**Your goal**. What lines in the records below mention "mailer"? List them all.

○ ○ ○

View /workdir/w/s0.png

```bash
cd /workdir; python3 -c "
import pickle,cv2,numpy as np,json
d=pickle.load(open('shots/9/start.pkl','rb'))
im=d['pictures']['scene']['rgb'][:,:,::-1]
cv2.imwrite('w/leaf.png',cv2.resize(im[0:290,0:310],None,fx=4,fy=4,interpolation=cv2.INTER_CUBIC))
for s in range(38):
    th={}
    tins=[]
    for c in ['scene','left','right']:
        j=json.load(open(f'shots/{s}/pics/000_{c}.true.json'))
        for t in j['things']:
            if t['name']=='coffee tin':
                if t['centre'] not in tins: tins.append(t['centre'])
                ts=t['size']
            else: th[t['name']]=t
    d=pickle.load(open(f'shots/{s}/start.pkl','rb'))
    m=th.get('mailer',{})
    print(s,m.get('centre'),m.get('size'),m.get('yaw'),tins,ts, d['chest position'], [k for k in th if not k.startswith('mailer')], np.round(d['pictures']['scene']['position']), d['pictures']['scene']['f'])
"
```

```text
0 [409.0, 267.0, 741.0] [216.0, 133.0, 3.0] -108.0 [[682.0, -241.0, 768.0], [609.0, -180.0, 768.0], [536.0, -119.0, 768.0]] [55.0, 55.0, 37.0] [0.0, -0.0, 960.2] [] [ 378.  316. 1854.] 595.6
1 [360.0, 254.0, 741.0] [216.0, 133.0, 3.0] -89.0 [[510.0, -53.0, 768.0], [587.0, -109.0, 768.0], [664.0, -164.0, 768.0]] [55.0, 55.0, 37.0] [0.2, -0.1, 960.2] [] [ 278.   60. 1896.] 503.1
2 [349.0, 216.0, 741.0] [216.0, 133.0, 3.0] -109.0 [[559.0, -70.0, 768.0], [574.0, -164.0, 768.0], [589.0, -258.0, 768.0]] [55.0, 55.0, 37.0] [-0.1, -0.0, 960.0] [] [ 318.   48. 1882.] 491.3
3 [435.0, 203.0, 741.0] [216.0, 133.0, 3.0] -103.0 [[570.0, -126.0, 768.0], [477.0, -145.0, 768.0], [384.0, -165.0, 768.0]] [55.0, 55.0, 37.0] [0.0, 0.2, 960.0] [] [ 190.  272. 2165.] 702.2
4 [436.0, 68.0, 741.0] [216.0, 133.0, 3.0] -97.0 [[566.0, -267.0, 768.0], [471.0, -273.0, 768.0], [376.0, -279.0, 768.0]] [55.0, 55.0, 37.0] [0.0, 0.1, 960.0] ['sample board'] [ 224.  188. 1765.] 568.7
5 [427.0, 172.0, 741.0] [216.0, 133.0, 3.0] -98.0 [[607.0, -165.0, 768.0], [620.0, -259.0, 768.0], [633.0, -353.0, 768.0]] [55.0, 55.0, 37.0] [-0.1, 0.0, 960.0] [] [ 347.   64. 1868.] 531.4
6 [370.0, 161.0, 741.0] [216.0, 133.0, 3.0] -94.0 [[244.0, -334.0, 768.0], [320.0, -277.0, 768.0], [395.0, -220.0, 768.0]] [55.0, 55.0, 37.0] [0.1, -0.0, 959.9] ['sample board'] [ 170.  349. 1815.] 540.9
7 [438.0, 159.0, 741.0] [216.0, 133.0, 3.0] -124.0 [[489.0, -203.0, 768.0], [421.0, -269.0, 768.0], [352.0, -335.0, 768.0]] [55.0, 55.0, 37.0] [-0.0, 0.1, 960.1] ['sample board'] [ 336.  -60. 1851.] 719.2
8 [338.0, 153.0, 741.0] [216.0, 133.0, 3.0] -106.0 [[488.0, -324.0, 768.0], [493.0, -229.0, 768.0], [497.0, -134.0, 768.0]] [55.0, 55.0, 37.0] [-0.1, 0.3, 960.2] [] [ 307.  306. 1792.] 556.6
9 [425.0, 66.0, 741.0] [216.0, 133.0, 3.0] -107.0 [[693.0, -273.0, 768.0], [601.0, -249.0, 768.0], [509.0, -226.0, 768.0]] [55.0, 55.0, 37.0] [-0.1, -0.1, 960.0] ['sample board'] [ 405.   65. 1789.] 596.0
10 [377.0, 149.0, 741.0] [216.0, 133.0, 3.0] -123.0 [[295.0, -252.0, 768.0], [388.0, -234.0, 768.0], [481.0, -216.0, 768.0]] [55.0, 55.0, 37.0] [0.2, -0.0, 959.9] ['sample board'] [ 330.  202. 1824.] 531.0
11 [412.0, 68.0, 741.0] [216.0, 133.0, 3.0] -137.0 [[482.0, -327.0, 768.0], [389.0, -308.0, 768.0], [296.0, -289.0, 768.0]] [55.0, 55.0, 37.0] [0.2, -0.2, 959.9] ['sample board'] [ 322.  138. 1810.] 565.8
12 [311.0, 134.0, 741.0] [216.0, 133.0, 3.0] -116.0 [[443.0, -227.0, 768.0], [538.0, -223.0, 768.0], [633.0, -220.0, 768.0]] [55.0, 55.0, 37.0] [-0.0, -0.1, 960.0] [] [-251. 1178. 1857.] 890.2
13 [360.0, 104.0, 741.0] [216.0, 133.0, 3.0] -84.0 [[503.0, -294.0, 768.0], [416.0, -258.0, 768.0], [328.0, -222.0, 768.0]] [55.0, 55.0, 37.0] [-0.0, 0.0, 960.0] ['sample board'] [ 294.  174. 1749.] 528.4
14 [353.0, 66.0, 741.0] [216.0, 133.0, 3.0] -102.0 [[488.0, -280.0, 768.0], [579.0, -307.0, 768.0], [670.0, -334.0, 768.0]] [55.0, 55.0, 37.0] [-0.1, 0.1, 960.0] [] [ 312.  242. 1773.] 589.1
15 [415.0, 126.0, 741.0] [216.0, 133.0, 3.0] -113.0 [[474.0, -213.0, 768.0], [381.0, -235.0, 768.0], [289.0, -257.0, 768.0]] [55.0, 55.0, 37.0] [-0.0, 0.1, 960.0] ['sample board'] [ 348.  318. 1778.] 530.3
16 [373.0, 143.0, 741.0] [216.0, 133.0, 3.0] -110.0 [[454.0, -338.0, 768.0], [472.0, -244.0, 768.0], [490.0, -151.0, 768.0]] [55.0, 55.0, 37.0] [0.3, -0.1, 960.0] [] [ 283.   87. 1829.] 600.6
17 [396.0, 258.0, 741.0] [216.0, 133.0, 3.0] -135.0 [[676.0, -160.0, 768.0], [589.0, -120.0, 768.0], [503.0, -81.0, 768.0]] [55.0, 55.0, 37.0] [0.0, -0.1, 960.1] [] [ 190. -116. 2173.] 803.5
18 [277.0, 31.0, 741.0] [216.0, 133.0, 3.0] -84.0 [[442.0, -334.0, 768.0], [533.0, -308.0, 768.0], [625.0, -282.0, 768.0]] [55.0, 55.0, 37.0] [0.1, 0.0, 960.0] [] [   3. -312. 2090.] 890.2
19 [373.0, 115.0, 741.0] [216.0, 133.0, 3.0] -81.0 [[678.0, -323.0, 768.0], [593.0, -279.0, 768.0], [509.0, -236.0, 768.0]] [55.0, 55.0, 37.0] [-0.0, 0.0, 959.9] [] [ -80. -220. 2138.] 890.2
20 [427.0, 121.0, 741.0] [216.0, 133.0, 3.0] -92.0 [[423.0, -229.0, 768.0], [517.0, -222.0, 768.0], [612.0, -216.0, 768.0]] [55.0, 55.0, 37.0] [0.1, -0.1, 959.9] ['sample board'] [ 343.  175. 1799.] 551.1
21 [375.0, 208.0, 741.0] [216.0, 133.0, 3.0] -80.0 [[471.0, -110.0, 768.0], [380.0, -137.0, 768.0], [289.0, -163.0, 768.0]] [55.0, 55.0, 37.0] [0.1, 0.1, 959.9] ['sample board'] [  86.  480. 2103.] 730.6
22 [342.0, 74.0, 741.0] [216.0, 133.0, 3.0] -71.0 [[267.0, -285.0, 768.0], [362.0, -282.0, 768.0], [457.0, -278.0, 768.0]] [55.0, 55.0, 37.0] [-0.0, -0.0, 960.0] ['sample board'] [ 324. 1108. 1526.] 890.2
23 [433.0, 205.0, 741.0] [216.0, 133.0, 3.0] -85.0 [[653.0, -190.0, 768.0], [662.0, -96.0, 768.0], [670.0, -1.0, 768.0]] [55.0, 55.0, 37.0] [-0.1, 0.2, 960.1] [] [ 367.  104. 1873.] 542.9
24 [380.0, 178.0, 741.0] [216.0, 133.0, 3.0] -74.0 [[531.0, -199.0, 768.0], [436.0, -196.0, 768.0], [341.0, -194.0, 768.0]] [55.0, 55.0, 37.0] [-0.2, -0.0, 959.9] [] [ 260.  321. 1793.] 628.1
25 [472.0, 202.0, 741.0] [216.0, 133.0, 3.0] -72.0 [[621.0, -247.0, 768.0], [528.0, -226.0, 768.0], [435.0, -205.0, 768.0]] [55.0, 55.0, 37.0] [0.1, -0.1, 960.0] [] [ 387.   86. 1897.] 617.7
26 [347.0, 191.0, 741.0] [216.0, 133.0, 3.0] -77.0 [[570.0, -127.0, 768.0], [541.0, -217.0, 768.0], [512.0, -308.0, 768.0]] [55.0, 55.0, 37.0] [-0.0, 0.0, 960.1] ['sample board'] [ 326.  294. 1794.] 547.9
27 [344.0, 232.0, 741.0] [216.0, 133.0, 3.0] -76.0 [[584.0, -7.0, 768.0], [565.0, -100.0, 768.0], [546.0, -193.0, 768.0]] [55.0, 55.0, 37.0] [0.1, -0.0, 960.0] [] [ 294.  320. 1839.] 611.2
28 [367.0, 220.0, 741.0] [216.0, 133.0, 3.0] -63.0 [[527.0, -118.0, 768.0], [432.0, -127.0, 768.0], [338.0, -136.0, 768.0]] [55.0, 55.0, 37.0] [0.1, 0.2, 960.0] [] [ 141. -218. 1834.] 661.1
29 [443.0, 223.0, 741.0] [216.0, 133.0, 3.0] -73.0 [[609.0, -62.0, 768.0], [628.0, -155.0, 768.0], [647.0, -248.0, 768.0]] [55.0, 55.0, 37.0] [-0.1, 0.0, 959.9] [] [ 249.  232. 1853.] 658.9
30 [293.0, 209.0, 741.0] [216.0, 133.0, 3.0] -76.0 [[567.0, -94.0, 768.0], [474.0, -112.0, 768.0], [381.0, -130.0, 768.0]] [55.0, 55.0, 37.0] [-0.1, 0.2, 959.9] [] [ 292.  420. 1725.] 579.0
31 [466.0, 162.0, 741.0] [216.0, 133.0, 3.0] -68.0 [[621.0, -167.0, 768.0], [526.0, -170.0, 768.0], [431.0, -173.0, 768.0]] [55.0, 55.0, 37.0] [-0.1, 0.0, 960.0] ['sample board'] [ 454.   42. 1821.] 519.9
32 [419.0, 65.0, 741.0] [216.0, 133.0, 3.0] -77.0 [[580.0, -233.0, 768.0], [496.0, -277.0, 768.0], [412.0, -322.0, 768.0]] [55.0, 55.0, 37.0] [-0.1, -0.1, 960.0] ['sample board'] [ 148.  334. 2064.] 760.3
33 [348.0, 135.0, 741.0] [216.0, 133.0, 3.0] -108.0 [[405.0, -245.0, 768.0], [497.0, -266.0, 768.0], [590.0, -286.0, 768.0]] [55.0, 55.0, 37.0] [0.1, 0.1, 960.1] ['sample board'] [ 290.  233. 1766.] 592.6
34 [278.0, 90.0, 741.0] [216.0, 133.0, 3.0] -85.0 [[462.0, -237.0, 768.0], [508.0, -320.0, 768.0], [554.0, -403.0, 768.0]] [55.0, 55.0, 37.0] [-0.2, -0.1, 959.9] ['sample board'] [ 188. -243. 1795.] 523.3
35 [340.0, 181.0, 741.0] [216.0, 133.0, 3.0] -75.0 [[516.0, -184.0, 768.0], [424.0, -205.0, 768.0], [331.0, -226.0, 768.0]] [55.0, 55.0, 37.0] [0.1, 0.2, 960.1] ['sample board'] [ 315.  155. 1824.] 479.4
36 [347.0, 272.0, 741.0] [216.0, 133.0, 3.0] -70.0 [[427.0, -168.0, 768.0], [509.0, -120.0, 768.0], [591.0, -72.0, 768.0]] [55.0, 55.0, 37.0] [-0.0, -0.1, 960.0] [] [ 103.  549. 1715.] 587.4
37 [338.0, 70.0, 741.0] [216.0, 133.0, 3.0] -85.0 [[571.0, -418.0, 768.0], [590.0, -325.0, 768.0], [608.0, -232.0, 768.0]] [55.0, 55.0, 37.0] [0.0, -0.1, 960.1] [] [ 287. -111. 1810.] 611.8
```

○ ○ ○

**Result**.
    m=th.get('mailer',{})
    print(s,m.get('centre'),m.get('size'),m.get('yaw'),tins,ts, d['chest position'], [k for k in th if not k.startswith('mailer')], np.round(d['pictures']['scene']['position']), d['pictures']['scene']['f'])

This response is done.